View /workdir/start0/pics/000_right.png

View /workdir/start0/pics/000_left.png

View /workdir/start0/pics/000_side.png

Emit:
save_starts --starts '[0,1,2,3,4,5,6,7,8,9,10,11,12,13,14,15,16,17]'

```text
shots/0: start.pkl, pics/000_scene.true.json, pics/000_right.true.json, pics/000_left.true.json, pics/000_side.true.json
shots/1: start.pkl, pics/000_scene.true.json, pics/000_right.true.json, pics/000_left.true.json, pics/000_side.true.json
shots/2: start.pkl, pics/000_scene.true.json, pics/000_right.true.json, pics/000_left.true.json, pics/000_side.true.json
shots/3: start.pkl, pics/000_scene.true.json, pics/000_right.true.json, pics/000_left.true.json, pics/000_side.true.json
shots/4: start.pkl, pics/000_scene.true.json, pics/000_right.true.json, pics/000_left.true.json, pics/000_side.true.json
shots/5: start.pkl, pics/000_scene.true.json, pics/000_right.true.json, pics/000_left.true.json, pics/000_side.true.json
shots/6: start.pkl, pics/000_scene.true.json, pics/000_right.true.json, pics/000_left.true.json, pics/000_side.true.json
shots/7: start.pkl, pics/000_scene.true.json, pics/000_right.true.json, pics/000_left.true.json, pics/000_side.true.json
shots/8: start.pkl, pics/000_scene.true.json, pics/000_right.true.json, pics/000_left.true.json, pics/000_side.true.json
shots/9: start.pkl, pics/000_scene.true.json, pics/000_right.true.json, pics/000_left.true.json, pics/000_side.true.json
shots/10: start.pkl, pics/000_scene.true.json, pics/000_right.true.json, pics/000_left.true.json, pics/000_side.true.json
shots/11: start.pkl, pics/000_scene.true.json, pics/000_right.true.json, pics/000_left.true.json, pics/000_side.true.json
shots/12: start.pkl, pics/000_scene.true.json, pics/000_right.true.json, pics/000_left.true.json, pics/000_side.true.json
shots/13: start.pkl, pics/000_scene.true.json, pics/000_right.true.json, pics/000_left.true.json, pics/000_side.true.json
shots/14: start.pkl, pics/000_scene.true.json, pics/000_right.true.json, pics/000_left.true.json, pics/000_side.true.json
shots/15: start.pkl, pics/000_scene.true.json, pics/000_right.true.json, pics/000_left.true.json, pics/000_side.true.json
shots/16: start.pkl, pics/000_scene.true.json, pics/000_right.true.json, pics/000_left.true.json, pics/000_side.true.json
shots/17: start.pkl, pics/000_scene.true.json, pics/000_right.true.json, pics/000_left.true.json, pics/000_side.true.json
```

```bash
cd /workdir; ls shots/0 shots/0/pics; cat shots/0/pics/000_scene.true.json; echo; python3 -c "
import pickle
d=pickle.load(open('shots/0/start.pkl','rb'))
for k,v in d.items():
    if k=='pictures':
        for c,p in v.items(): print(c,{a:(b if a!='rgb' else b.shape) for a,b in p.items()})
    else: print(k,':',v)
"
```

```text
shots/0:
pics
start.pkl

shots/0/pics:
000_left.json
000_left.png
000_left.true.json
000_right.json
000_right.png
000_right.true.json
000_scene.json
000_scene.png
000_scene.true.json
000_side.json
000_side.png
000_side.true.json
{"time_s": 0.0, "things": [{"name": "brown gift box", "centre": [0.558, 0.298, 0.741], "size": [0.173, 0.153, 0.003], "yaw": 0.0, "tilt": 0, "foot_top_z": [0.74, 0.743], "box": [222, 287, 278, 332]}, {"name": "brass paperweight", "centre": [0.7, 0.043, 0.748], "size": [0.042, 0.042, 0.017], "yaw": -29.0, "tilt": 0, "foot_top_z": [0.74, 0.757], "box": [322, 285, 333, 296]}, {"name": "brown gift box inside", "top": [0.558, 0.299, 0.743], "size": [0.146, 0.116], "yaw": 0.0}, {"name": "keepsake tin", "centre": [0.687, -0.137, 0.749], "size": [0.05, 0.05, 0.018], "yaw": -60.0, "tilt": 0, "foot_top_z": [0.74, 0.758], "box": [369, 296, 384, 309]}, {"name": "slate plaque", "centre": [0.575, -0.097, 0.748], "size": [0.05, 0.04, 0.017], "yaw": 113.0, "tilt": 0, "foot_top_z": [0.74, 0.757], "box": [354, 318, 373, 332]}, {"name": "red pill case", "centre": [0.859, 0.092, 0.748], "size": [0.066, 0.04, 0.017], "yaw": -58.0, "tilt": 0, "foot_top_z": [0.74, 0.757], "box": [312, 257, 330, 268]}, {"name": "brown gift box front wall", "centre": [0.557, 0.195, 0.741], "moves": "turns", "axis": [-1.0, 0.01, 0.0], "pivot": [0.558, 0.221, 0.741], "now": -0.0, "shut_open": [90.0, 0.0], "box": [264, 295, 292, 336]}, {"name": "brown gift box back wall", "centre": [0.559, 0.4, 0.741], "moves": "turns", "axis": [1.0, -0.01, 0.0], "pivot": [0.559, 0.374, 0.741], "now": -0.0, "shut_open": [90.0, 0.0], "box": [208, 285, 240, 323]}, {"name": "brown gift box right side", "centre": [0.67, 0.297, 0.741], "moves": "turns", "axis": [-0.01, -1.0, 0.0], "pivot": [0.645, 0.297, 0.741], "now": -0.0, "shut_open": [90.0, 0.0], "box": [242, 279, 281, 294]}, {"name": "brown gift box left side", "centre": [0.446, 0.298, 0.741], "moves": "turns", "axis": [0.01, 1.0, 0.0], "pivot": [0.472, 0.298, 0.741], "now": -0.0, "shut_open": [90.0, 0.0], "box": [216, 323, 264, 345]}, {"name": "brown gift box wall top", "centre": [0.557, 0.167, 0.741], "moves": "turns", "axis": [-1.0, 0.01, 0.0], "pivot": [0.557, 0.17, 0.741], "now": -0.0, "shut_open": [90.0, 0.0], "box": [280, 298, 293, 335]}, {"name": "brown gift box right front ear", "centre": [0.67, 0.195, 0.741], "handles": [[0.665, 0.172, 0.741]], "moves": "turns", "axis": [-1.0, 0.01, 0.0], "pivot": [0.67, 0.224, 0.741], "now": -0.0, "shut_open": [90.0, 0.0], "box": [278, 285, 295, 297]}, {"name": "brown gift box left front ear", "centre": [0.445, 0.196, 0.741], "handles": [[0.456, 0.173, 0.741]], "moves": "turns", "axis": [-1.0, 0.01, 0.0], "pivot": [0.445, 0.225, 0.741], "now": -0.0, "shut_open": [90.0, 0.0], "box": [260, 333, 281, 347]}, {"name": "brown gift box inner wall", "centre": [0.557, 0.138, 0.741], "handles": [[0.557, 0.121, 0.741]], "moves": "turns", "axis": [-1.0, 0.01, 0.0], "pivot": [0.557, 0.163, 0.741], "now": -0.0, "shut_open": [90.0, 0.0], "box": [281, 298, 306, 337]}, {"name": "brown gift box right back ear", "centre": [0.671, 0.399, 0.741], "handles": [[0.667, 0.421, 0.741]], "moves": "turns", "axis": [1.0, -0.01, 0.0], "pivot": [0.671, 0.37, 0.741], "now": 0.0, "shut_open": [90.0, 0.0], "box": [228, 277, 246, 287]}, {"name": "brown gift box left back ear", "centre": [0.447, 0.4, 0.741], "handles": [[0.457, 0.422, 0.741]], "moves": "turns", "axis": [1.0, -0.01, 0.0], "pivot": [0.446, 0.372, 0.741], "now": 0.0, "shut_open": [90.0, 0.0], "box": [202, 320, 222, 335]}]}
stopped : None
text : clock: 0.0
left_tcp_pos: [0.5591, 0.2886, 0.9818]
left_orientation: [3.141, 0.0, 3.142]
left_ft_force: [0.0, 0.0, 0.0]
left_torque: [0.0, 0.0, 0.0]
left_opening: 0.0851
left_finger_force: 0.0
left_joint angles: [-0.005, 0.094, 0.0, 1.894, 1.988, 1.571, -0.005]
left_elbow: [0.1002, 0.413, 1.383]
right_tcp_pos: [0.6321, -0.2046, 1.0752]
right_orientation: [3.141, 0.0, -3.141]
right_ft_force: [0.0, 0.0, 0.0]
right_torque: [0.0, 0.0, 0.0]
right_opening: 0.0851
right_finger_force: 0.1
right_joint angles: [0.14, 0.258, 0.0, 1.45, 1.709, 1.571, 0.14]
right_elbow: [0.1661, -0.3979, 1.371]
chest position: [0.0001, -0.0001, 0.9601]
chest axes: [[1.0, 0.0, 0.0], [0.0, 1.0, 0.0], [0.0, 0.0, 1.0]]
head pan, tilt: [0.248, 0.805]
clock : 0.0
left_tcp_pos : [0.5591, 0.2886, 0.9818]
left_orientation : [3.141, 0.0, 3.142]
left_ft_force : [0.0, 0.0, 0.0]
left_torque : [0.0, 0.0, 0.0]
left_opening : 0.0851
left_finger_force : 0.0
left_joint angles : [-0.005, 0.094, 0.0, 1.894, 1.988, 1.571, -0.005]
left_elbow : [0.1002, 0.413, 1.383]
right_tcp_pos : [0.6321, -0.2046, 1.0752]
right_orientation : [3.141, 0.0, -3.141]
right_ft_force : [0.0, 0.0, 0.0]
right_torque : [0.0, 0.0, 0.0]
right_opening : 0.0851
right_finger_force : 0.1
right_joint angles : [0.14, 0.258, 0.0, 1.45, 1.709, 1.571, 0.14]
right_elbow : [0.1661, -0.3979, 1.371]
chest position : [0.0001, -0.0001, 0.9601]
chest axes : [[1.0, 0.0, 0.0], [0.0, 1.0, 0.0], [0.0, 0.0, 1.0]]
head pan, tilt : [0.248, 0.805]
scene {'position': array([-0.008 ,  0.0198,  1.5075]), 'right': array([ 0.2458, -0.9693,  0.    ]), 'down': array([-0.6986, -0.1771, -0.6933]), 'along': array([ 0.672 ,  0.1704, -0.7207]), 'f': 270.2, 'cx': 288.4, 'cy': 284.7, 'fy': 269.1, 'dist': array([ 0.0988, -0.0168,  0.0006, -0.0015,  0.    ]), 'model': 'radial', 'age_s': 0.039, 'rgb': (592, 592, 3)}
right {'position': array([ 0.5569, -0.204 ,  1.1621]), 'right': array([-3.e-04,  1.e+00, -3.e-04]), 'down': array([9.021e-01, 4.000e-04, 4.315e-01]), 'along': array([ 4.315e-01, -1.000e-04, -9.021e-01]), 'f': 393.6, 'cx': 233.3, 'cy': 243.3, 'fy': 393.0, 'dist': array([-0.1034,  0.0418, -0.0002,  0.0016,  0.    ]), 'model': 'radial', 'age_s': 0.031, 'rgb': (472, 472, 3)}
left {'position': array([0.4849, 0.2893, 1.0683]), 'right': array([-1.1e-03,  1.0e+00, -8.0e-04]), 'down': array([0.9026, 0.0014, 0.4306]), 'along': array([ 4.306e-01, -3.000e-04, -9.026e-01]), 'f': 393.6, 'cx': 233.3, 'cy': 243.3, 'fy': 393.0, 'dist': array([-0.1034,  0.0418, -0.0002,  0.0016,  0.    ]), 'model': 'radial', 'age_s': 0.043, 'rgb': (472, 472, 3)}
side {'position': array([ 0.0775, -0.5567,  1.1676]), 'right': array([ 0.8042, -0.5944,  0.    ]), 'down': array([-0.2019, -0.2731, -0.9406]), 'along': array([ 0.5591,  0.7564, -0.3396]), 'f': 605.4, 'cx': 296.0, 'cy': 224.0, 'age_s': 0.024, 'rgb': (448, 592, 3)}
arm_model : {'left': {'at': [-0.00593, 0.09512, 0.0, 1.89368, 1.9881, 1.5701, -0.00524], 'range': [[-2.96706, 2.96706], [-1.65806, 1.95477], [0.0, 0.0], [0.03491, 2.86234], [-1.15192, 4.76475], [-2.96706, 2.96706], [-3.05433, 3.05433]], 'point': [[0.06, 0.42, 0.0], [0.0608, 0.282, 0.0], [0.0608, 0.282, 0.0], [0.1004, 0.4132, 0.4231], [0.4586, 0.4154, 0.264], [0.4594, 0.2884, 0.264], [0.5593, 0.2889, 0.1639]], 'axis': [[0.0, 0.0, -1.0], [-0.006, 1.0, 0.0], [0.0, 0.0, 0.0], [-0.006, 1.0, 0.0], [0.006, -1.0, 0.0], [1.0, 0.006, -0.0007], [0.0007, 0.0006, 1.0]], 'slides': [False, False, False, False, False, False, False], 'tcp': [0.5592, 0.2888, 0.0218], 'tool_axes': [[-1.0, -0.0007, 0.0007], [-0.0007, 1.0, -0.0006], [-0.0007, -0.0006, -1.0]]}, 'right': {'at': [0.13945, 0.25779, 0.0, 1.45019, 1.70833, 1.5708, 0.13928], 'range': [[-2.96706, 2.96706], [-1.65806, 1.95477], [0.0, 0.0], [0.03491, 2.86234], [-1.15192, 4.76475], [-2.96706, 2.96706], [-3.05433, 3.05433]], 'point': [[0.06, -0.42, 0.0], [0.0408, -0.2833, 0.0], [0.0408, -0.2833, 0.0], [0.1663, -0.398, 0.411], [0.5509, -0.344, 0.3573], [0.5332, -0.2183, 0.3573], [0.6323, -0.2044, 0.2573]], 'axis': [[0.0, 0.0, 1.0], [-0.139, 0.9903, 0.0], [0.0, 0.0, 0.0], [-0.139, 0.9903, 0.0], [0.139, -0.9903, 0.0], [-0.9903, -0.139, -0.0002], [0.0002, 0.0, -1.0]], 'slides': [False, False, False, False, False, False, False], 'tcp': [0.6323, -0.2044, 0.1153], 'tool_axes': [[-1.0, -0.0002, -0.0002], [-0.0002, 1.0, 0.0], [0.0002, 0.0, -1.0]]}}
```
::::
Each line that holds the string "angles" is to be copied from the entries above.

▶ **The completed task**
left_joint angles: [-0.005, 0.094, 0.0, 1.894, 1.988, 1.571, -0.005]
right_joint angles: [0.14, 0.258, 0.0, 1.45, 1.709, 1.571, 0.14]
left_joint angles : [-0.005, 0.094, 0.0, 1.894, 1.988, 1.571, -0.005]
right_joint angles : [0.14, 0.258, 0.0, 1.45, 1.709, 1.571, 0.14]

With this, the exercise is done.